What kit is it and what else is in it...? Most kit beers clear well in the bottle with in 2 weeks. Something in your process my need to be tweaked. So more info will help.
 
cold conditioning makes a big dif. i bulk primed my first batch that i had been cold conditioning for a bit over a week. syphoned from top down and left all the trub in the primary. i syphoned while it was still cold so there was a nice hard cake at the bottom that i didnt disturb at all. i was quite impressed at how clear the beer came out. even my drip cup that i use while bottling was quite clear. the kit i made was a lager so it will be in the bottle for at least a month before i crack them and check it out but from what ive seen so far it should be quite clear(and taisty :icon_drunk: )
 
As has been said, the most important thing is the pour.

Even my stout is crystal clear(though dark...), with no haze at all. No need to use gelatin, cold conditioning or anything like it...

Though, i'm currently using carb drops, as they're dead easy to use... Even the cider and perry i've made(non kit) has come out clear..

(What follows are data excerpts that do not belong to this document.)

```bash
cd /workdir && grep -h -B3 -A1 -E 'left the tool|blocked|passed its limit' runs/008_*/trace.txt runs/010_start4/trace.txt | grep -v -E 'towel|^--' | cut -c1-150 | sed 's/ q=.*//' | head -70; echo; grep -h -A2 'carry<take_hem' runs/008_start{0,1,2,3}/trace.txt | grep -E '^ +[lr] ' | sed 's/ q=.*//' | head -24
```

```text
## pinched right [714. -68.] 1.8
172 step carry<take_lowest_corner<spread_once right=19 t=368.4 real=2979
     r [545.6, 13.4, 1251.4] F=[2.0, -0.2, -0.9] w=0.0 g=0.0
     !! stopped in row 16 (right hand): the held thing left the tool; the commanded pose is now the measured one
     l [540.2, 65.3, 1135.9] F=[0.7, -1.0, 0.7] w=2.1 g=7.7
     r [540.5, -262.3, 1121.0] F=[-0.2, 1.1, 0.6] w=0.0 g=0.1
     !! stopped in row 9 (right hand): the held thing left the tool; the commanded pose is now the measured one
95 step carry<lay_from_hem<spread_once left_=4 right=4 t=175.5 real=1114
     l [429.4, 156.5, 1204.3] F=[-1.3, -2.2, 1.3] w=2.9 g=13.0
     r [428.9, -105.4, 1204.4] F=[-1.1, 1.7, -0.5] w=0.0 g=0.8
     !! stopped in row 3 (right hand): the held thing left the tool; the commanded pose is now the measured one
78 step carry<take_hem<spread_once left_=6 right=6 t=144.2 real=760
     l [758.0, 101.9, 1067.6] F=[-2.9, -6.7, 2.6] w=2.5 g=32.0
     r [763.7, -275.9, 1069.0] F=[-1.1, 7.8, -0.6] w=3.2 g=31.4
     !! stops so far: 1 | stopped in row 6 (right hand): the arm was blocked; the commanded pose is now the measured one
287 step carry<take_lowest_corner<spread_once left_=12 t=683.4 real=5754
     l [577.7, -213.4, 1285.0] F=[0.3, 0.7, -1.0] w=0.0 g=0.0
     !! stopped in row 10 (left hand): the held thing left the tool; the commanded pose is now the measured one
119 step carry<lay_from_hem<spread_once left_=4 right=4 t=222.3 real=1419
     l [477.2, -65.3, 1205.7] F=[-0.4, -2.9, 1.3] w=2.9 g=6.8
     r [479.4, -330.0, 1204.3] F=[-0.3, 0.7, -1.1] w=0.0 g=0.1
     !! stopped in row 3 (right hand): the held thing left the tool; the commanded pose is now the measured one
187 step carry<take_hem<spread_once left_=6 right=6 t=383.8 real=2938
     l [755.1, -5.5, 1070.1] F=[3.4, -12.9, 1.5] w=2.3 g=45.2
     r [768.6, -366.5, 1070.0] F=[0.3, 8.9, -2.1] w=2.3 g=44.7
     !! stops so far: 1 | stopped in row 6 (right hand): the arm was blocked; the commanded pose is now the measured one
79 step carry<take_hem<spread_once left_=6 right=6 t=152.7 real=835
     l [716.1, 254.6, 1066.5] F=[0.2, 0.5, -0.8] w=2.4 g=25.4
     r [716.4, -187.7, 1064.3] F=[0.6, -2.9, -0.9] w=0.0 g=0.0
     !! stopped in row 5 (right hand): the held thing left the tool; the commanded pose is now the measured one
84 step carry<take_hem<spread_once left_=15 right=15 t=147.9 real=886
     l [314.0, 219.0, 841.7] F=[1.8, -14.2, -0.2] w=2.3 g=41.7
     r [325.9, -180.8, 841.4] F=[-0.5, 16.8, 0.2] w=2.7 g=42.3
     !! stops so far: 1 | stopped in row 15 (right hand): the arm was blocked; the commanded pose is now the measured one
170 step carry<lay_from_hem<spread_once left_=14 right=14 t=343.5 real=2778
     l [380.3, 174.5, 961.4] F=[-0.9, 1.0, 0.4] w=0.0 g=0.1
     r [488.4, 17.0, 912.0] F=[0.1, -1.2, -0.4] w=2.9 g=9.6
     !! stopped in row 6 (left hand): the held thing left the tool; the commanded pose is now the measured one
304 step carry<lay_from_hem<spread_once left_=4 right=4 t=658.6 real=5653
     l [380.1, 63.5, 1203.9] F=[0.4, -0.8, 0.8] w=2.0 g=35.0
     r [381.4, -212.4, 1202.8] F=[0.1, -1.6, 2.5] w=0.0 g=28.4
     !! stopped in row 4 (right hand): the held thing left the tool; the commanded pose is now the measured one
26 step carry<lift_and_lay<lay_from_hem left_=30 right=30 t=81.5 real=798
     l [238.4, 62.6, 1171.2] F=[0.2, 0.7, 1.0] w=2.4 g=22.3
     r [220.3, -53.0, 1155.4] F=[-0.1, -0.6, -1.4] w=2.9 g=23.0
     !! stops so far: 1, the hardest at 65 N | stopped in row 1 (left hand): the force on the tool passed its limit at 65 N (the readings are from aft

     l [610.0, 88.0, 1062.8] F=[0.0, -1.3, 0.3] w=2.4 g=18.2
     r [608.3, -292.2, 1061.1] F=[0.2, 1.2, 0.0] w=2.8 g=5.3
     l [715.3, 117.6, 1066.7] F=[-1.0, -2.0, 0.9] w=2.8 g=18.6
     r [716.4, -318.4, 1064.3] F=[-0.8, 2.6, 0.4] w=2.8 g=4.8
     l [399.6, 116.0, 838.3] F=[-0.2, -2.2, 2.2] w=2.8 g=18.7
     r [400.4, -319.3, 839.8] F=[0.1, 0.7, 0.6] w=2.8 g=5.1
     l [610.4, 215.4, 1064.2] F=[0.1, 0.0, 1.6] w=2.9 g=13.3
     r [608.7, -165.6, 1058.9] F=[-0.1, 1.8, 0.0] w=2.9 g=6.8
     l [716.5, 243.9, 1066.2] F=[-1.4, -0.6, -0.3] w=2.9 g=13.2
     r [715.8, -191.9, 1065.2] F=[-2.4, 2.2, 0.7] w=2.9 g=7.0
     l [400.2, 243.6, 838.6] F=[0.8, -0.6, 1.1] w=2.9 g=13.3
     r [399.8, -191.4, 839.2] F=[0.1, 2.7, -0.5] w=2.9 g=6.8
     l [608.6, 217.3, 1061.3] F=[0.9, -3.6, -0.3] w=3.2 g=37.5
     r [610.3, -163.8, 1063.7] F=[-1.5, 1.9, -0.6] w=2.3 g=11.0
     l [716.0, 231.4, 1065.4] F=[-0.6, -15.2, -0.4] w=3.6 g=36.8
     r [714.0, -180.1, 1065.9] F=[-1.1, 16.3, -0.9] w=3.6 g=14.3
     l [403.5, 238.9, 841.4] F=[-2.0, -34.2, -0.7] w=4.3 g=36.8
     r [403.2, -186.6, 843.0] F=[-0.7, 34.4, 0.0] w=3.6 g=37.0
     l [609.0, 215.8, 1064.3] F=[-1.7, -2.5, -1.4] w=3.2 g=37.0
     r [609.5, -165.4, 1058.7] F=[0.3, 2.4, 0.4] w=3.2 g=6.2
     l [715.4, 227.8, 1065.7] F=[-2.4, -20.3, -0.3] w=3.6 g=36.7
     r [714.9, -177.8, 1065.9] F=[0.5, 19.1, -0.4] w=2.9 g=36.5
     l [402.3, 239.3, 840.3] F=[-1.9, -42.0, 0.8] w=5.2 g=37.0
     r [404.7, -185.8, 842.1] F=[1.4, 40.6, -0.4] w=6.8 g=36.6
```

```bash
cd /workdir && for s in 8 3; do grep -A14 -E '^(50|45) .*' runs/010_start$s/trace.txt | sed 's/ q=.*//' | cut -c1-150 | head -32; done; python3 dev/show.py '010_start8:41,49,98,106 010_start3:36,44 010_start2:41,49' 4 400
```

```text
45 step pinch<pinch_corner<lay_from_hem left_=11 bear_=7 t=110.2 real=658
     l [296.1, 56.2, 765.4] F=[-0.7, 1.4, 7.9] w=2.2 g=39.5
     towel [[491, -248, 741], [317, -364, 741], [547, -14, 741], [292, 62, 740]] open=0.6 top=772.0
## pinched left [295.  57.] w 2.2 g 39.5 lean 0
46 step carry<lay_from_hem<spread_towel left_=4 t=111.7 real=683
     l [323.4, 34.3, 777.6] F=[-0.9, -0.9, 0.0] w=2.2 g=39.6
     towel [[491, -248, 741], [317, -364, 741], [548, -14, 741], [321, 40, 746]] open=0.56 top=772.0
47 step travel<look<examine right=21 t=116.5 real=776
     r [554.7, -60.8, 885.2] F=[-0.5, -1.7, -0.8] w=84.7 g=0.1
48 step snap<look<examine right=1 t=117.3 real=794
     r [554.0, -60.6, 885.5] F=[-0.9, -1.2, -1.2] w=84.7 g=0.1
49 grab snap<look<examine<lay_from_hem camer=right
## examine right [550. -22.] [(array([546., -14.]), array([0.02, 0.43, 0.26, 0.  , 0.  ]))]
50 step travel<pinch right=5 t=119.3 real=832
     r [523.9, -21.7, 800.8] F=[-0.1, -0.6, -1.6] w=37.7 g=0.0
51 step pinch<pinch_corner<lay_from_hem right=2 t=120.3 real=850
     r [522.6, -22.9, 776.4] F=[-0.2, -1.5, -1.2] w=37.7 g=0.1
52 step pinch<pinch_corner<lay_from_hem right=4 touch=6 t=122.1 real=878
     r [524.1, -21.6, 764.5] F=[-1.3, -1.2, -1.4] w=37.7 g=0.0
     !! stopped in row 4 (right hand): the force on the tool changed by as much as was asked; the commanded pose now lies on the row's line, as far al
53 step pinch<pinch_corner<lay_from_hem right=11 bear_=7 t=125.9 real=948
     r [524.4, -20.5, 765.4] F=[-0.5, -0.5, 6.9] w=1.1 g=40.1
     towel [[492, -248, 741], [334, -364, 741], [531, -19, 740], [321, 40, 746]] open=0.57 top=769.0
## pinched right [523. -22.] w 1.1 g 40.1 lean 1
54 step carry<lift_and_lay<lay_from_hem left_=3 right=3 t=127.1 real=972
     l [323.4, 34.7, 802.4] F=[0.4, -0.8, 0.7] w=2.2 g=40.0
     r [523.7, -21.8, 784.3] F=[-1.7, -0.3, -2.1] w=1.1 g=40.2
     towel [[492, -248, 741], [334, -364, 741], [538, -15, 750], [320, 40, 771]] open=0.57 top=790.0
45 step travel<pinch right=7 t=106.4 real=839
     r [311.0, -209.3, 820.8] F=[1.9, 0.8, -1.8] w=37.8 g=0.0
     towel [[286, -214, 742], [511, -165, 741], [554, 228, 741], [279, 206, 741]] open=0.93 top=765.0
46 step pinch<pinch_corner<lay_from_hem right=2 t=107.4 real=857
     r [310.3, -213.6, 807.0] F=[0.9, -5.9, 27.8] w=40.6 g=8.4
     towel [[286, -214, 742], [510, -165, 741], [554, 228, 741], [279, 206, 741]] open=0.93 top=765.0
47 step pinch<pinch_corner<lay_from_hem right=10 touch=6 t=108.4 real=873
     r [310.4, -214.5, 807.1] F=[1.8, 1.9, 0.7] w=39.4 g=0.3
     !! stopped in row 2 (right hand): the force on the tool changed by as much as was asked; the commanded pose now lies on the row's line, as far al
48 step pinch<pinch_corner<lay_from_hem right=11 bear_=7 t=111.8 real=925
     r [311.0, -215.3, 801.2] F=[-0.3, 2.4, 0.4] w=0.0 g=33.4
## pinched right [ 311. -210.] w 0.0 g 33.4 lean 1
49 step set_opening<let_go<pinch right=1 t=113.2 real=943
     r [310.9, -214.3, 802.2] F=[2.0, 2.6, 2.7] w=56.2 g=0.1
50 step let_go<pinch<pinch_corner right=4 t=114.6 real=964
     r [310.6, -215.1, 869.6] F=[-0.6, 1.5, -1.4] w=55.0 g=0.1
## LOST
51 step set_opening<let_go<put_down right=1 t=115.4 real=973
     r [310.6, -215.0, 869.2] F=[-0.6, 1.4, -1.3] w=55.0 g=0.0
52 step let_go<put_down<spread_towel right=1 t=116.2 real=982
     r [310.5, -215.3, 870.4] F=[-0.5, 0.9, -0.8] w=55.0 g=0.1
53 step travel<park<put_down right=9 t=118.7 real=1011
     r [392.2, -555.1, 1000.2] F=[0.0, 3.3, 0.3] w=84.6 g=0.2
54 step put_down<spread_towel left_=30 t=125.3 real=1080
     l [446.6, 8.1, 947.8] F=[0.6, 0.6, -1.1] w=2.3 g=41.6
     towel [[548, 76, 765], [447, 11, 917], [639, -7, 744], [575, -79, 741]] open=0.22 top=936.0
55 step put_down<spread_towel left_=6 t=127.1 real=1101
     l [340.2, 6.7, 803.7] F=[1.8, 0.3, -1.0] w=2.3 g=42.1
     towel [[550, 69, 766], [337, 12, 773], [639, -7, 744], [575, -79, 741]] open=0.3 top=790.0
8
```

I only keep the beers in the fridge for a day or two before drinking them. They don't last any longer!
 
Pretend it is a Coopers, or a Moo Brew. Clear beer can sometimes be very over rated.
 
My fining process:

When beer hits FG, turn fridge to 10C. When beer is 10C add 2tsp gelatin to 100ml water in a pot and let sit for ten minutes. Pop in thermometer and bring up to 75C on stove. Add to fermenter. Wait at least 36 hours.

Boil the kettle and add 4g of polyclar to a coffee cup then pour in 50ml of boiling water. Stir vigorously for 5 minutes. Add to fermenter. Wait a day and bottle.

Crystal clear beer, every time.
 
I've got an Irish Red extract brew that is still a bit hazy even after nearly 5 weeks in the bottle. I CCed for 2 days before bottling and chilled a couple of bottles in the fridge for 4 days but still a bit muddy. I used Wyeast Irish Ale yeast which I understand is a low floccer but my samples I took from my 3 litre starter are now lovely and clear in the fridge.
I'm hesitant to use any finings or gelatine because I want only the pure ingredients of beer in my brews. I'm also of the opinion that yeast in the bottles may play a major part in conditioning beer after bottling but not sure of what amounts are necessary or effective. I'm hoping that this brew will settle out a little more in the weeks to come because I have found that the yeast flavour is a little overpowering. Has anyone had a similar experience with this yeast or any other? Thoughts?
 
Thanks for the helpfull replies I think it may have been the pour more then anything
just 1 other thing once bottled how long till i can put in the fridge? thanks again.
 
Wait at the (absolute!) least a week for carbonation to happen - you'll be able to tell how carbed they are with PET bottles, if you're using them, by how hard they become. I normally give my brews 2-4 weeks in the bathroom(coolest room in the house) before i start quaffing.
 
Wait at the (absolute!) least a week for carbonation to happen - you'll be able to tell how carbed they are with PET bottles, if you're using them, by how hard they become. I normally give my brews 2-4 weeks in the bathroom(coolest room in the house) before i start quaffing.


Im using glass so yea might wait a bit longer it been 2 weeks this saturday
 
There is no how long. There is only carbonation. Depending on the weather and other factors, that can happen in 5 days or 6 weeks.

Generally a fortnight is a safe bet but crack 1 or two and see before you put the lot in.
 
In regards to carbonation, can the bottles be shaken during this time? I know that it will stir it up, but if it is left again, will it matter?
 
In regards to carbonation, can the bottles be shaken during this time? I know that it will stir it up, but if it is left again, will it matter?

Yes the bottles can be shaken and no, it won't matter.

Probably the biggest influence on carbonation time in bottle conditioning is the number of yeast cells in your bottle at bottling and temperature. I've had murky bottles at 25C carbed in 4 days. I've also had crystal-clear bottles take 3 weeks to get fizzed up.
 
What about the amount, type, flocculation etc of yeast in the bottles regarding conditioning of the beer as opposed to carbonation?